The ED doesn't have that luxury. We can't schedule motor vehicle accidents and strokes to fit the convenience of our processes. And because the ED can't schedule when people arrive, it starts a whole chain of events that ripples through the organization. A surge in the ED causes a surge in ICU and med-surg, and everyone gets out of synchronization.

Does that mean that this will never change? Not really. There are some great process flow activities being done to improve the flow in the ED—and they are really helping. But perhaps one of the most interesting changes on the horizon isn't even coming from process improvement projects in the ED; it is coming from marketing!

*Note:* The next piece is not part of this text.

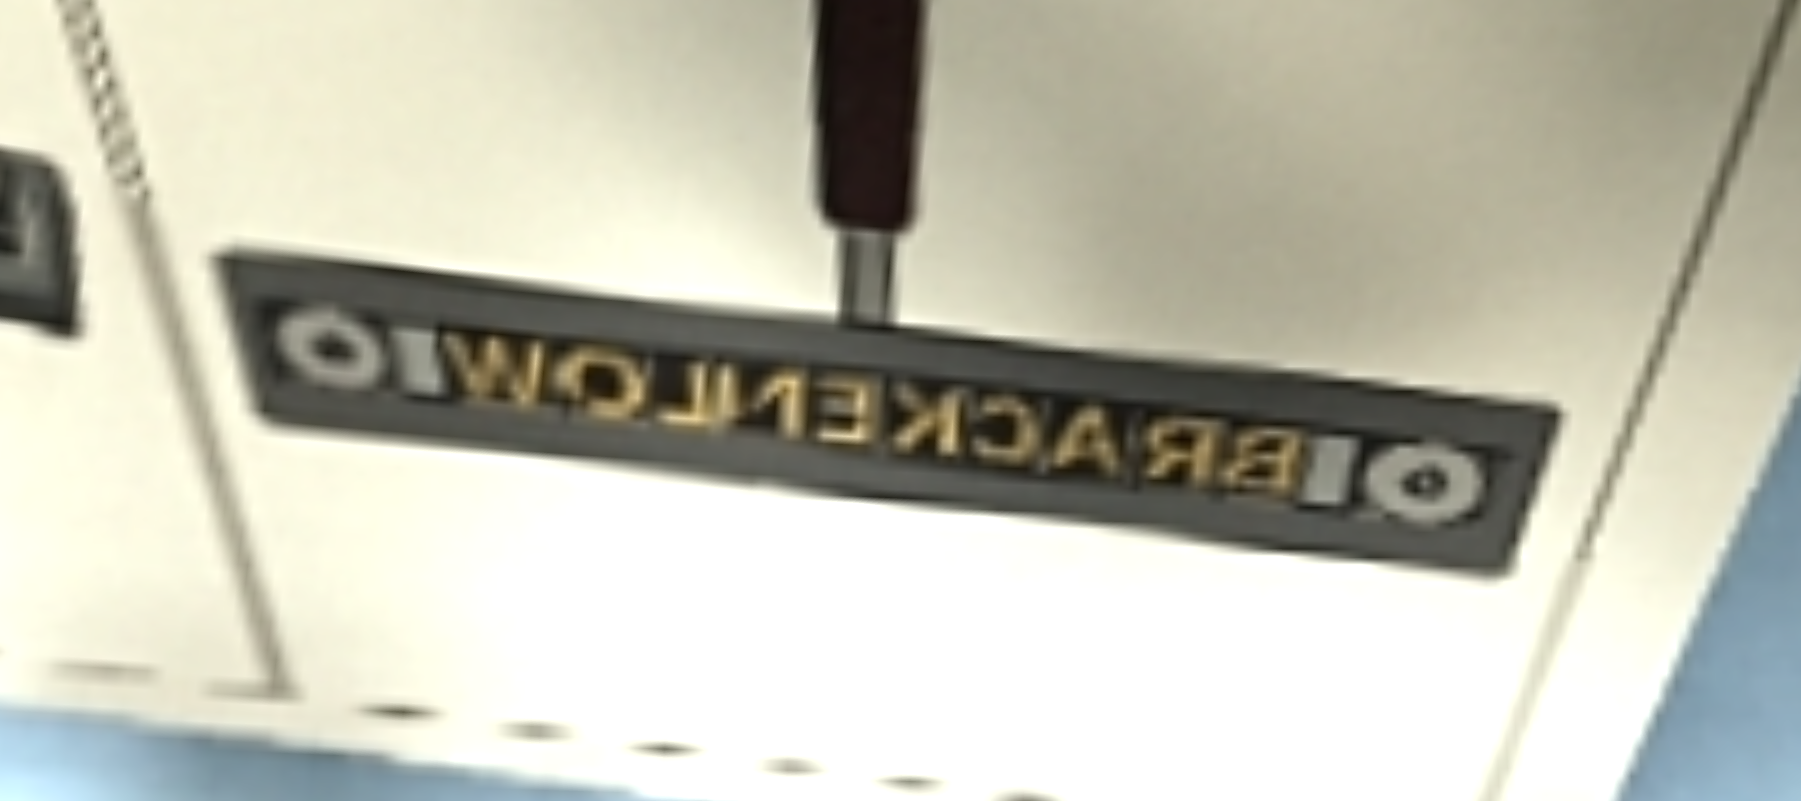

A key satisfaction differentiator for people who use the ED—and have a choice—is the wait time. When the marketing folks recognized this, it became a key advertising focus: "We guarantee we will see you in the ED within 30 minutes." Now, by itself, that didn't really change our flow, it just put a lot more pressure on the ED staff!

The real change came when the marketing people took it to the next level—displaying the actual wait time on billboards or on the Internet. "The present wait time at our ED is 12 minutes." This results in a fascinating change in the whole process dynamic. In the past there was no control over the incoming flow to the ED (except for diversion). Now the incoming flow is being balanced by market forces. If the wait time is long at one ED, people will check the Internet and go to another ED with a shorter wait time. Without a lot of prior process thinking, we are now doing what might be called "load leveling" out in the community.

This will change the whole PUSH-PULL dynamic. Now when an ED is ready for more patients from the community, it reduces its wait time on the Internet, and in the larger markets, this will result in PULLING patients from the community to the ED—something that in the past we could never control as directly.

Of course, this is not happening everywhere or that quickly, but it is an interesting example of how we can use tools like PUSH-PULL to better understand and communicate the process world we deal with every day.